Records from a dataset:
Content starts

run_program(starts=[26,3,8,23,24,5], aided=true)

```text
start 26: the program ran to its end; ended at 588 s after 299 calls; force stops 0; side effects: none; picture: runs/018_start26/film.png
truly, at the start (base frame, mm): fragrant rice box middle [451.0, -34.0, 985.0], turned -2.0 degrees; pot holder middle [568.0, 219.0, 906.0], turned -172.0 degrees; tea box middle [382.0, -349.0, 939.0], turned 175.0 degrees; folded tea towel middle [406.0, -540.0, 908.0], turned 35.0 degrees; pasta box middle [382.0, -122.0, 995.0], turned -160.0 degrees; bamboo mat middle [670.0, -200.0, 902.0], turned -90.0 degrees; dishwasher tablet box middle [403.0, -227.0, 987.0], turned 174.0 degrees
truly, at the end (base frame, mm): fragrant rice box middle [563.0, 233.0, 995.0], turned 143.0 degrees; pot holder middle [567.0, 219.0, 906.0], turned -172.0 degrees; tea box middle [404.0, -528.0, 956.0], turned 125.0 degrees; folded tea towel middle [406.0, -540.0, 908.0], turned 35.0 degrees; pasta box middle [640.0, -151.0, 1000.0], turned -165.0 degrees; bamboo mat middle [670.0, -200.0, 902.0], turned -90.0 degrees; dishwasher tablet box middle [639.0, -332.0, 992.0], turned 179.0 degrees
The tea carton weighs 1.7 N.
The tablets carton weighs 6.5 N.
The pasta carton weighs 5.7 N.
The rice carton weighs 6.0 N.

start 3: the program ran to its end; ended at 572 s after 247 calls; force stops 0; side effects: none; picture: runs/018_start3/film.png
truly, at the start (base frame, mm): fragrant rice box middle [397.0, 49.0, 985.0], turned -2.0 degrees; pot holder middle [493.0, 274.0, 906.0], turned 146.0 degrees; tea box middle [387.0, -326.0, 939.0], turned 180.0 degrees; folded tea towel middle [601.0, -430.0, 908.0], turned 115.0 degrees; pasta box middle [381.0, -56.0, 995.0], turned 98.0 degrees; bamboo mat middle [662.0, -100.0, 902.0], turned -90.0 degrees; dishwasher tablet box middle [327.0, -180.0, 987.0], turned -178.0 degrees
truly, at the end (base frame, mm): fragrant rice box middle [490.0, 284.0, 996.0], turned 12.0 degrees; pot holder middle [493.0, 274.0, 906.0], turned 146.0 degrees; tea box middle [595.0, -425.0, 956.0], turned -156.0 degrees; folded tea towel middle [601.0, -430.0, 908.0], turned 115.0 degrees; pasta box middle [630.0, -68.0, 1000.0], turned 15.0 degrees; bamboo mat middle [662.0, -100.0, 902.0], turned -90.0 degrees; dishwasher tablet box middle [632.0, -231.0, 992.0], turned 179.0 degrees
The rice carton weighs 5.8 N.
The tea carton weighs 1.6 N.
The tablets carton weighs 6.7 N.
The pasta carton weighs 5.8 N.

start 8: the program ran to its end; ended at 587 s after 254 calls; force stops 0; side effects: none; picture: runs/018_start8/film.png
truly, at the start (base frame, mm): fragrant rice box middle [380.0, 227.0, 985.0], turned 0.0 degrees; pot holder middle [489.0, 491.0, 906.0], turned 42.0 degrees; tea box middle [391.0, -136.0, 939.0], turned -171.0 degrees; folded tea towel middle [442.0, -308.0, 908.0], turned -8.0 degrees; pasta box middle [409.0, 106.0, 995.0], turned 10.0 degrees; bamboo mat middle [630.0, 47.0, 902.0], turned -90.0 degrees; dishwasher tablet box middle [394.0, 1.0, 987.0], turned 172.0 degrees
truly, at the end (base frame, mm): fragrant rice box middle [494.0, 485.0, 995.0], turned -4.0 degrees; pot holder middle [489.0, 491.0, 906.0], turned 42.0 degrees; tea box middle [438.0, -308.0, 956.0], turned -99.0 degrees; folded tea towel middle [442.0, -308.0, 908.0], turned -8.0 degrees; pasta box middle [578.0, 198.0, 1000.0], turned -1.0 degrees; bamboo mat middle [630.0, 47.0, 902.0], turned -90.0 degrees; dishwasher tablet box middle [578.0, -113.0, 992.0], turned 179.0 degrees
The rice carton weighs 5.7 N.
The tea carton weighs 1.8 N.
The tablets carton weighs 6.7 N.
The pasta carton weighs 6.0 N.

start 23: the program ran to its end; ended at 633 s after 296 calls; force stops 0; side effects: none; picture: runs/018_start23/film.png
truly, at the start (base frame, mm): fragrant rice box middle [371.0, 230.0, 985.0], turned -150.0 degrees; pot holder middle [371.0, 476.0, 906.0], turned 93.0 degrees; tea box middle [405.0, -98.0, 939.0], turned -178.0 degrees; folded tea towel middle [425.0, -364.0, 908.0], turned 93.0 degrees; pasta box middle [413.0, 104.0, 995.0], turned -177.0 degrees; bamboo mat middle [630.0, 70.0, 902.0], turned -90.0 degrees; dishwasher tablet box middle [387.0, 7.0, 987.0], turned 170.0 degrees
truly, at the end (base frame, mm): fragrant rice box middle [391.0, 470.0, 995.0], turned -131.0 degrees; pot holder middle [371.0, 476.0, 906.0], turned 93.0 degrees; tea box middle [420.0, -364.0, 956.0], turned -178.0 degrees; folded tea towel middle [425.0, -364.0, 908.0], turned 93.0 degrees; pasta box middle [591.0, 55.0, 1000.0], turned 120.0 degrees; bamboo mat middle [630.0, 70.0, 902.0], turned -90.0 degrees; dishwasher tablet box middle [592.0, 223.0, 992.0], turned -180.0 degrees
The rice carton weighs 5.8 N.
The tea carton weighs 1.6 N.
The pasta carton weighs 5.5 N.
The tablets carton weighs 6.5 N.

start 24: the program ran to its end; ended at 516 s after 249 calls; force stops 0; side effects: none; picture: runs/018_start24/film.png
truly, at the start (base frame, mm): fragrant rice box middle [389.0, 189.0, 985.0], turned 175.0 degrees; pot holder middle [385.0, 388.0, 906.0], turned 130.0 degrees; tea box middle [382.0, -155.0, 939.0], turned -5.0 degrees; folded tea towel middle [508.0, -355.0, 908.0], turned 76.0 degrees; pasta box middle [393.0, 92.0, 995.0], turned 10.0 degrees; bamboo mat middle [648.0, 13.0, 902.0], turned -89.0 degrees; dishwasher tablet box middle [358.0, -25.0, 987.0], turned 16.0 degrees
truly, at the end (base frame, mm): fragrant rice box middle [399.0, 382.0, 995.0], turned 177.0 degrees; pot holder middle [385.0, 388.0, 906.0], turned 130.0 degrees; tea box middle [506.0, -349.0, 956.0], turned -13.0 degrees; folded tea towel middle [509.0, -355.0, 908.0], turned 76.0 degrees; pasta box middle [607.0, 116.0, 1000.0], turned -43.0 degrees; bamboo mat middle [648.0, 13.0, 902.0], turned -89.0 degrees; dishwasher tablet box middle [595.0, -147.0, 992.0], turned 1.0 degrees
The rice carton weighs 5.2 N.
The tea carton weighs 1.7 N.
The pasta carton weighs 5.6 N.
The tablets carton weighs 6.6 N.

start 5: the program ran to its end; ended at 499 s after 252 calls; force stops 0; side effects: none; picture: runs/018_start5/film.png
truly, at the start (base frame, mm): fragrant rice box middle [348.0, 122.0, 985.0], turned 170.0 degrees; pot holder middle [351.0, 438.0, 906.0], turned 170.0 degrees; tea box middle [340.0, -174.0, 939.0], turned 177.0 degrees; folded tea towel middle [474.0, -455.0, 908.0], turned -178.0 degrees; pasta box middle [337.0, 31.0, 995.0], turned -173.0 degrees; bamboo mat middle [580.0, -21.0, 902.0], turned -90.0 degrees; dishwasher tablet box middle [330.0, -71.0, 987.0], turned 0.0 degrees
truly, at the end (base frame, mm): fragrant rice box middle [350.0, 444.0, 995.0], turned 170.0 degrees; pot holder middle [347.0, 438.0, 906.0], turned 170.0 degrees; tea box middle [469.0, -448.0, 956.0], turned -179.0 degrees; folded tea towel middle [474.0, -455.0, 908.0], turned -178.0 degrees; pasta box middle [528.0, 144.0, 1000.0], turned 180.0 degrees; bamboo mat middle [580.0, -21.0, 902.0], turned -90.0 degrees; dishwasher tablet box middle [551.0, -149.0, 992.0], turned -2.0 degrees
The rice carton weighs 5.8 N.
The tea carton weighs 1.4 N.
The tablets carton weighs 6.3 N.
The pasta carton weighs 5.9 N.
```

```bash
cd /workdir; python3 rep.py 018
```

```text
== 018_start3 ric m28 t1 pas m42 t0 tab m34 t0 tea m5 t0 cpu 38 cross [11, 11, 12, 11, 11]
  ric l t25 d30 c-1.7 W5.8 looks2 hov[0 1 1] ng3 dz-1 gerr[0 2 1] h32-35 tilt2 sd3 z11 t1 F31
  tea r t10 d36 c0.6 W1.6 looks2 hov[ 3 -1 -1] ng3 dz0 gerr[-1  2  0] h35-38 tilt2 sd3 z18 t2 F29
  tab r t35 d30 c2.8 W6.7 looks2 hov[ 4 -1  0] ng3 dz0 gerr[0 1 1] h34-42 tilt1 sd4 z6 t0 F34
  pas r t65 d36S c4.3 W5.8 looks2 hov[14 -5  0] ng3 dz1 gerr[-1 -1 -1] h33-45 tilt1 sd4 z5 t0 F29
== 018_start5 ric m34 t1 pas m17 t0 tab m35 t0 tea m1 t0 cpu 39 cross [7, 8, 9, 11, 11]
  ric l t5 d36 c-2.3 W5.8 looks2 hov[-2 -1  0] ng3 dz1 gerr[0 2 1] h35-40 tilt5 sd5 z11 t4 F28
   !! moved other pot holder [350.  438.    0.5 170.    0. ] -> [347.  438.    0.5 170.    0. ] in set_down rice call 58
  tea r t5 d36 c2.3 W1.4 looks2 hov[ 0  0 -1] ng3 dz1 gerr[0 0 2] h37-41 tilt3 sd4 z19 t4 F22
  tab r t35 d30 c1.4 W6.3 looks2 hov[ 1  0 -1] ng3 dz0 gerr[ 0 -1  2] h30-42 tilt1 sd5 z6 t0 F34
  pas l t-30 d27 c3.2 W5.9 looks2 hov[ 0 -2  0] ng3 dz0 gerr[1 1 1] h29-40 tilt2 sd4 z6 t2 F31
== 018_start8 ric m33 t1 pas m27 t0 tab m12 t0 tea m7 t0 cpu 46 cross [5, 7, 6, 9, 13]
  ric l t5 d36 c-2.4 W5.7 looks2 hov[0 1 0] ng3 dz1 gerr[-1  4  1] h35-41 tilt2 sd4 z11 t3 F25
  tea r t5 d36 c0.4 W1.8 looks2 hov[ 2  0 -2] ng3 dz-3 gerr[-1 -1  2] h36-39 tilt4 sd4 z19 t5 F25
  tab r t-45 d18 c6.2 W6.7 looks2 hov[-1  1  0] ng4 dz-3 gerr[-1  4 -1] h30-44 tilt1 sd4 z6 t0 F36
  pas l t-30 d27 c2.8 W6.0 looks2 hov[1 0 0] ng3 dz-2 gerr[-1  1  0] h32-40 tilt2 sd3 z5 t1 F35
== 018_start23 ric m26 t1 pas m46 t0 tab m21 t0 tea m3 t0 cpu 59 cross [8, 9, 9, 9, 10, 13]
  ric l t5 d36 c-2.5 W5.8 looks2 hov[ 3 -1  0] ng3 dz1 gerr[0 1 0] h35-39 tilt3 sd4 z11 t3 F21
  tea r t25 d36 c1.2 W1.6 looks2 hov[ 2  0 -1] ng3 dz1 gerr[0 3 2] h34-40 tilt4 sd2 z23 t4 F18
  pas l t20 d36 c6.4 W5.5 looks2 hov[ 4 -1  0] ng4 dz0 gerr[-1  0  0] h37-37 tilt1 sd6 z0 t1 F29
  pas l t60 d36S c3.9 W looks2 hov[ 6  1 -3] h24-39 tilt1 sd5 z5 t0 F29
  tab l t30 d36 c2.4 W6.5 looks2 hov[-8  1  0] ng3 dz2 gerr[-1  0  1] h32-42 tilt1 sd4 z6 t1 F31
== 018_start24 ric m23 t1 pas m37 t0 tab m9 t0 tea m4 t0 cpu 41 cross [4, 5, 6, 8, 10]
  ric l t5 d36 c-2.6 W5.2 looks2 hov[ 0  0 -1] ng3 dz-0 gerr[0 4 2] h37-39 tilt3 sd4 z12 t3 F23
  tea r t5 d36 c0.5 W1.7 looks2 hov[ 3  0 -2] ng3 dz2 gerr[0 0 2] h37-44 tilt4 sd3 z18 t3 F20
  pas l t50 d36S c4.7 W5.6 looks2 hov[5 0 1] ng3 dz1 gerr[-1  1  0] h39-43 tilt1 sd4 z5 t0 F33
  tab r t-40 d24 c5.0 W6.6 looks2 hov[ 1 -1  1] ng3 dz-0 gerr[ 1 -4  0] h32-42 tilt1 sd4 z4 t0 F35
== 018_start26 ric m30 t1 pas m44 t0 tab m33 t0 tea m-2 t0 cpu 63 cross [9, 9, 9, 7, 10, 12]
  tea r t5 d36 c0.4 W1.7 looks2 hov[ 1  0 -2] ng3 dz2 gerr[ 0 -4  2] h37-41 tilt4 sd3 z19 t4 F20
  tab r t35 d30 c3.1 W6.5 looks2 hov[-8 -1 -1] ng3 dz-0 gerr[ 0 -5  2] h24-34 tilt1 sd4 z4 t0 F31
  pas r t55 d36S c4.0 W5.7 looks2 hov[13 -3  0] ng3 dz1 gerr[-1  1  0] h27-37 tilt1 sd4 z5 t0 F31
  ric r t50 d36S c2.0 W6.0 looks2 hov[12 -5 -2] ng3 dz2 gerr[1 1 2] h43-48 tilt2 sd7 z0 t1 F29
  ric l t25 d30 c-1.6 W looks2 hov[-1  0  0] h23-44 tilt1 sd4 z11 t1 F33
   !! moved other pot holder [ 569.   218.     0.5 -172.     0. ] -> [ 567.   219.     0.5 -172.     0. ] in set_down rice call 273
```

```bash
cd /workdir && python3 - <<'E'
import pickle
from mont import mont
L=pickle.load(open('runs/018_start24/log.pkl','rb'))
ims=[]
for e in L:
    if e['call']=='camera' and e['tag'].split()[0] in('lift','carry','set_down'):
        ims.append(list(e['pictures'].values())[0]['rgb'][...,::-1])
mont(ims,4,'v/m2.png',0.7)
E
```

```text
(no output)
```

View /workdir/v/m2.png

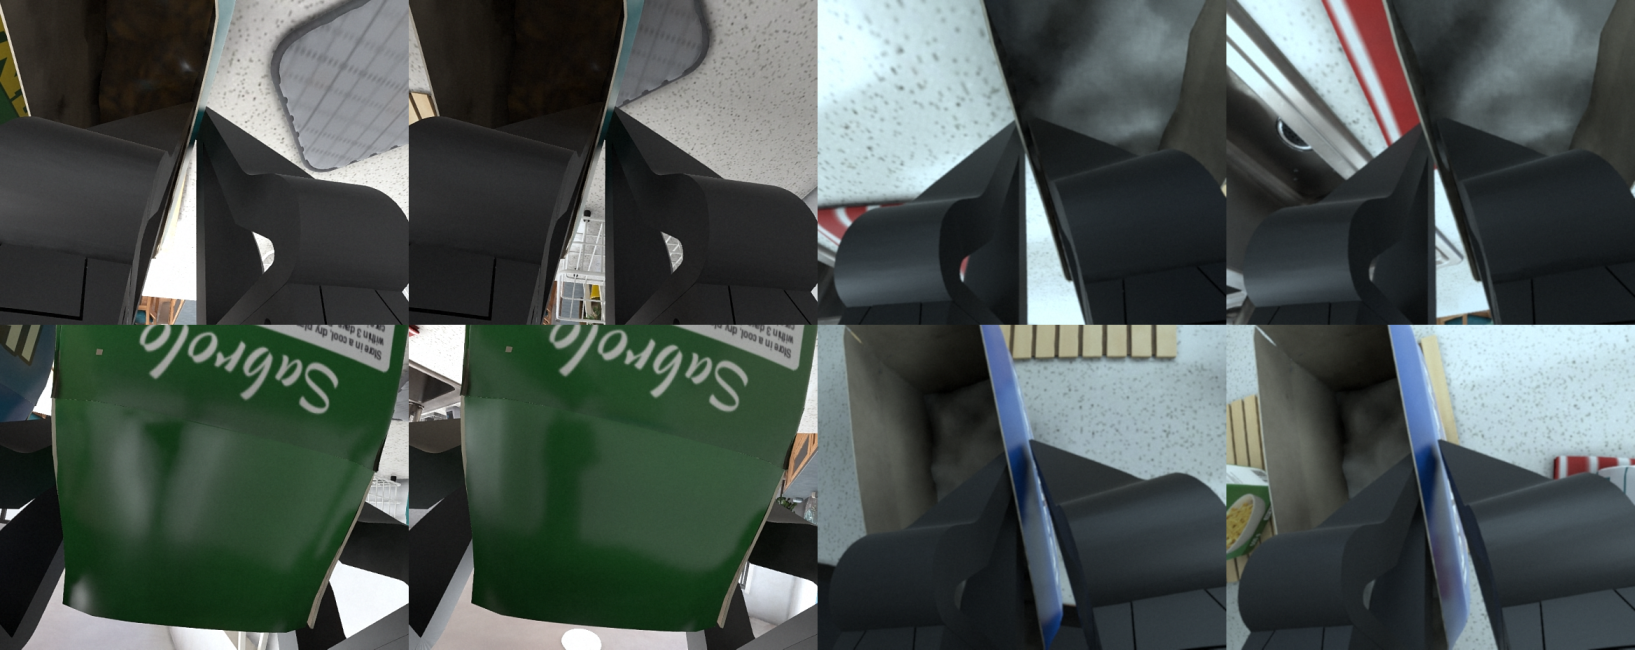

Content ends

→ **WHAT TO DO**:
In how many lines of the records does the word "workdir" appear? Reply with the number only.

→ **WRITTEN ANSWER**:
3